The FDA Center for Tobacco Products issued a Warning Letter to iSmoke, LLC d/b/a iSmoke Vapor Gallery for manufacturing and distributing e-liquid products, specifically "iSmoke Vapor Gallery Snozberries 6mg 30ml e-liquid product," without the required premarket marketing authorization. This product is classified as a "new tobacco product" under section 910(a) of the FD&C Act because it was not commercially marketed in the U.S. as of February 15, 2007, and lacks the necessary FDA authorization or exemption.
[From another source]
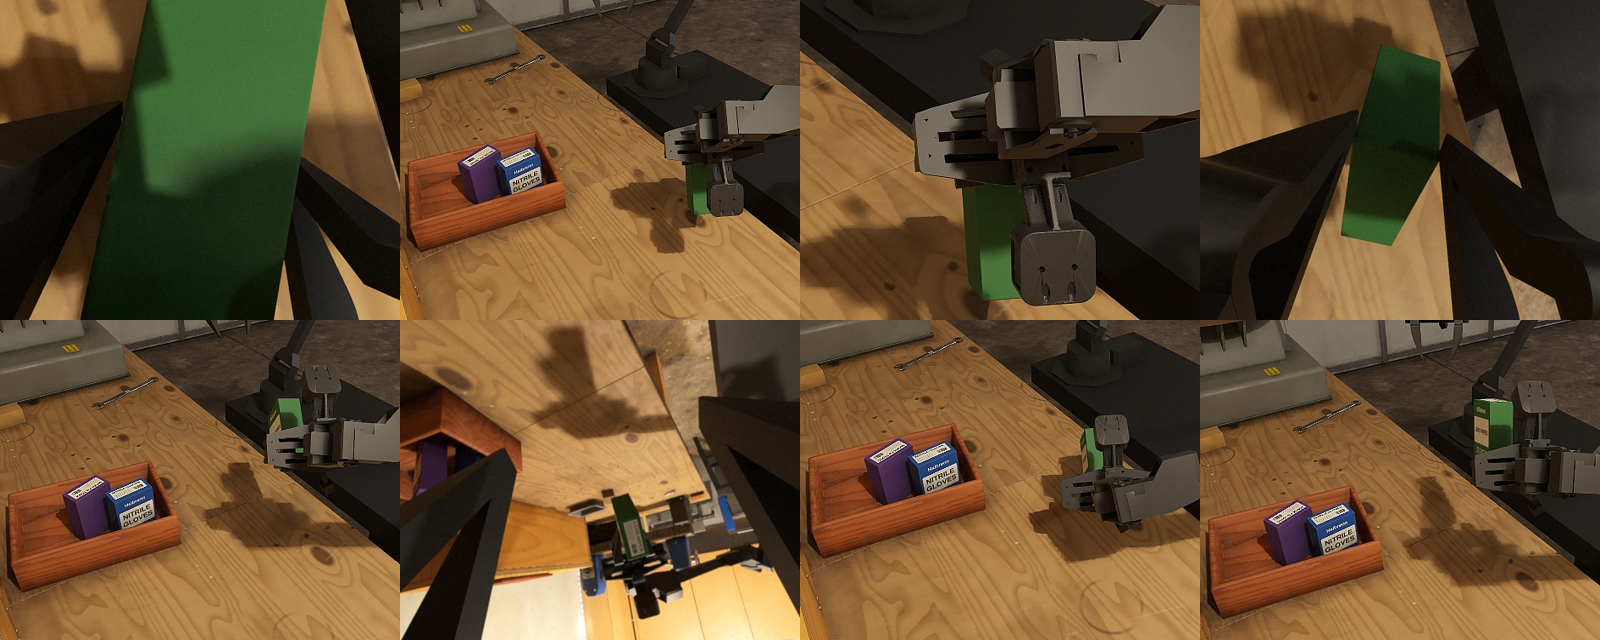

Consequently, the product is deemed adulterated under section 902(6)(A) and misbranded under section 903(a)(6) of the FD&C Act due to the failure to provide required notice under section 905(j). These actions constitute prohibited acts under sections 301(k) and 301(p) of the FD&C Act. The FDA emphasizes the firm's responsibility, as a registered manufacturer with over 300 listed products, to ensure compliance. iSmoke must submit a written response within 15 working days detailing corrective actions, including discontinuation of violative sales and a plan for maintaining compliance, to avoid further regulatory actions such as civil money penalties, seizure, or injunction.